The Voice of Memory / The Wisdom of Crowds

Very happy to receive the latest instalment of music in the Persistence Of Sound programme…we last heard from this UK label dedicated to musique concrète, electroacoustic music and field recordings in 2020 with the LP Huellas Entreveradas by Beatriz Ferreyra. It so happens that Ferreyra also occupies one half of today’s split album Souvenirs Cachés / Innermost (PS005) with Natasha Barrett, the English composer based on Norway, occupying the B side.

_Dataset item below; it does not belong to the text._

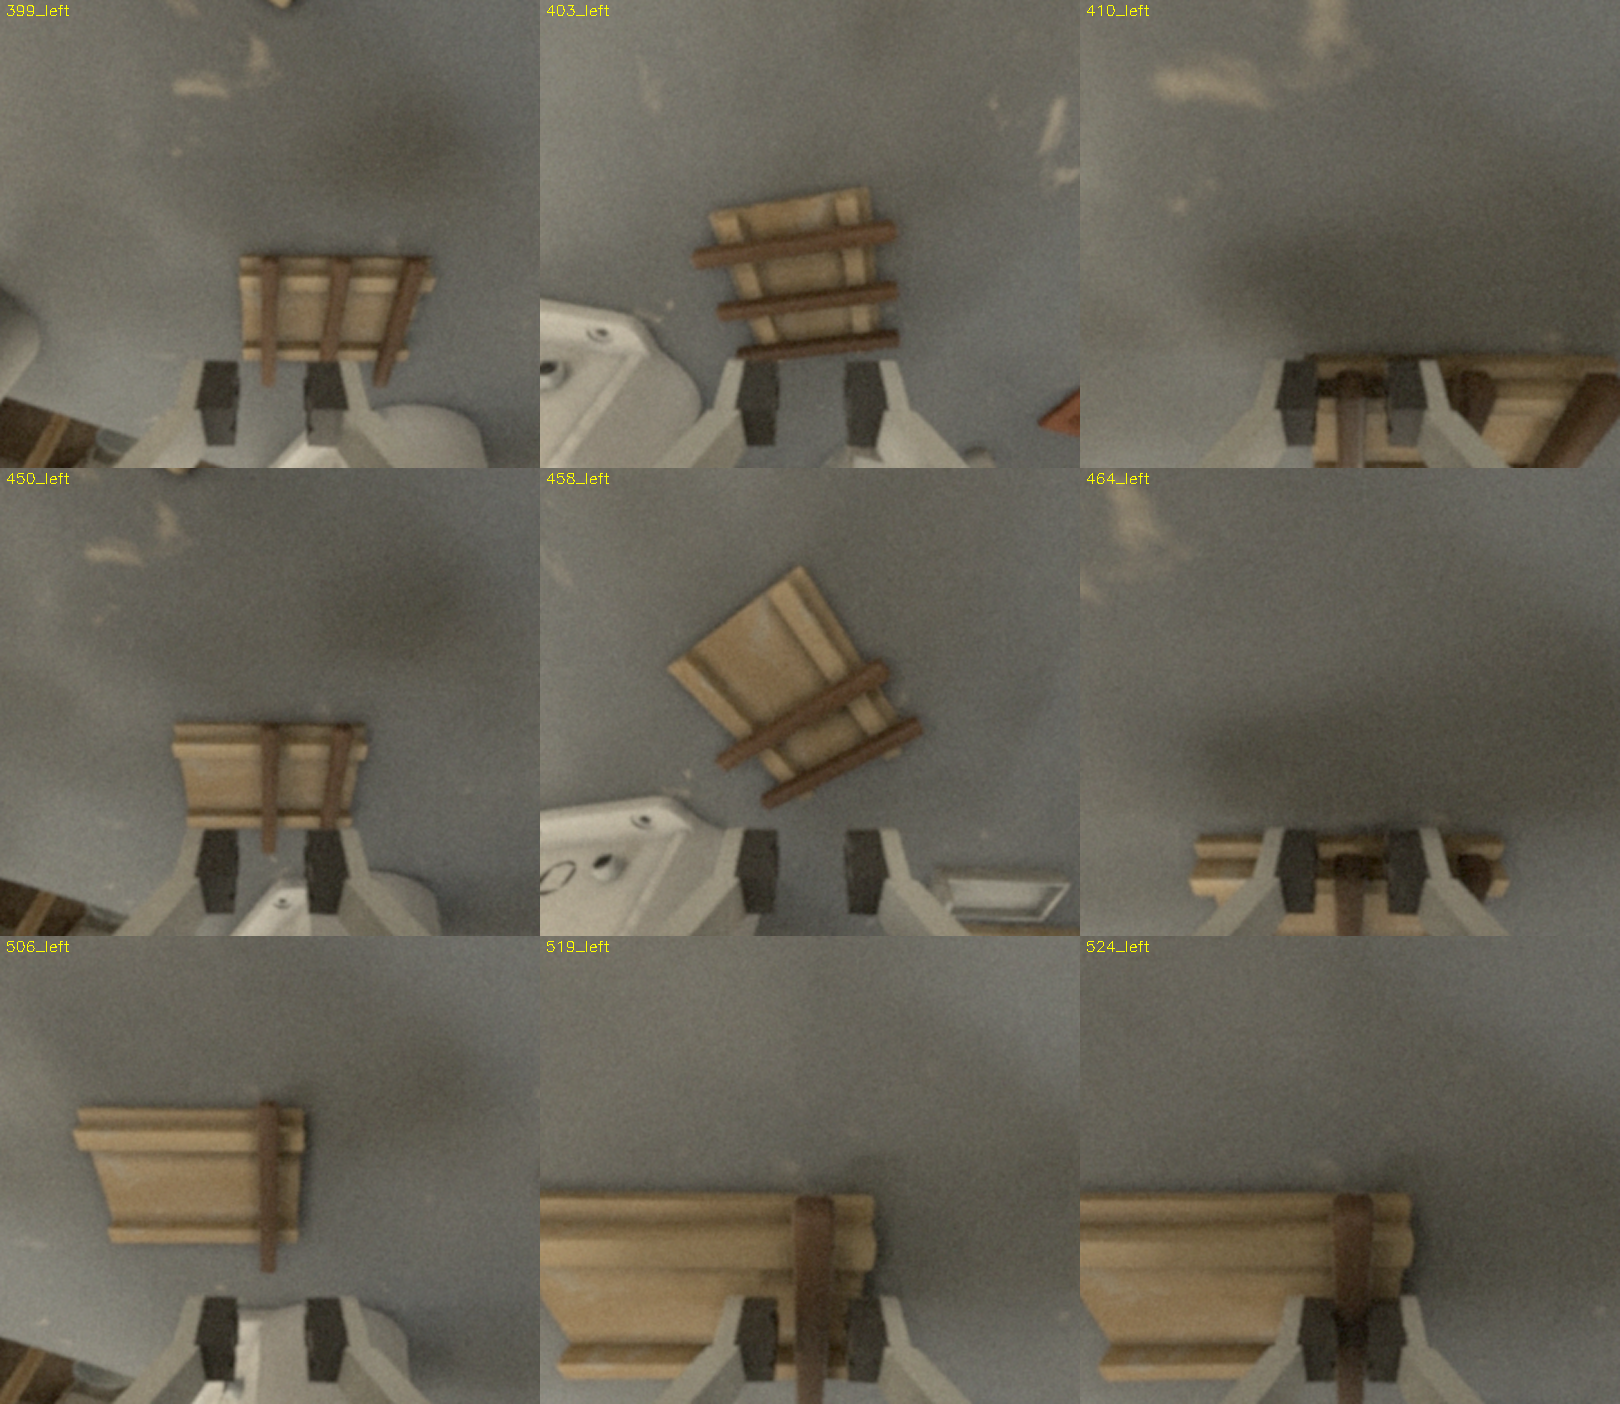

Ferreyra’s main offering here is ‘Souvenirs Cachés’, a 2020 composition which features voices and spoken word quite heavily, although the words are all but unintelligible and what emerges is the strange combined sound caused by the fascinating, mesmerising mix of murmuring tongues. Along with these vocal utterances, the flute of Hernan Gomez surfaces from time to time, his breathy exhalations not far apart from the mysterious moanings that surround him. Recordings of percussion are also contributed by himself. The composer intends the work to represent “childhood impressions”…it’s a jumbled-up re-arrangement of memories, and if memory is indeed the key to understanding these “hidden souvenirs”, then memory also turns out to be rather unreliable, shifting under our feet like quicksand, flashing past us in broken images, and only occasionally yielding a glimpse of something remotely recognisable in the general churn of mental processes. This work came about when Ferreyra had some spare time at the start of year 2020 – many concerts cancelled, a fate which befell many other musicians – and she set about curating her private library of recordings, where I presume the source materials for her compositions are safely stashed. It turned into a process of reflection for her, almost one of self-examination, and she made it into art – transforming selected recordings into a conversation, a dialogue with herself. Very successful result; I like the way the work keeps mutating subtly, with no violent shifts of timbre or texture, and refuses linear story-telling in favour of something much more impressionistic and nebulous.

Also on side one is the short ‘Murmureln’ from 2003, a short piece representing her own very idiosyncratic take on Tango music (reminding us of her Argentinean roots). It’s formed of her own vocal impressions of this very rhythmical music style, almost like an eccentric form of beat-boxing, interwoven with samples of recordings of actual tango musicians strumming and whooping. A shade too contrived to me and it’s a bit hard to see how this fits the bill as “danceable” electronic music which is what the art patrons in Berlin were hoping for when they gave her the commission. On the other hand, it is personal to Ferreyra in a meaningful way, as a memory of a family member who used to perform similar vocal expressions of tango, and as a connection to her own country’s indigenous music.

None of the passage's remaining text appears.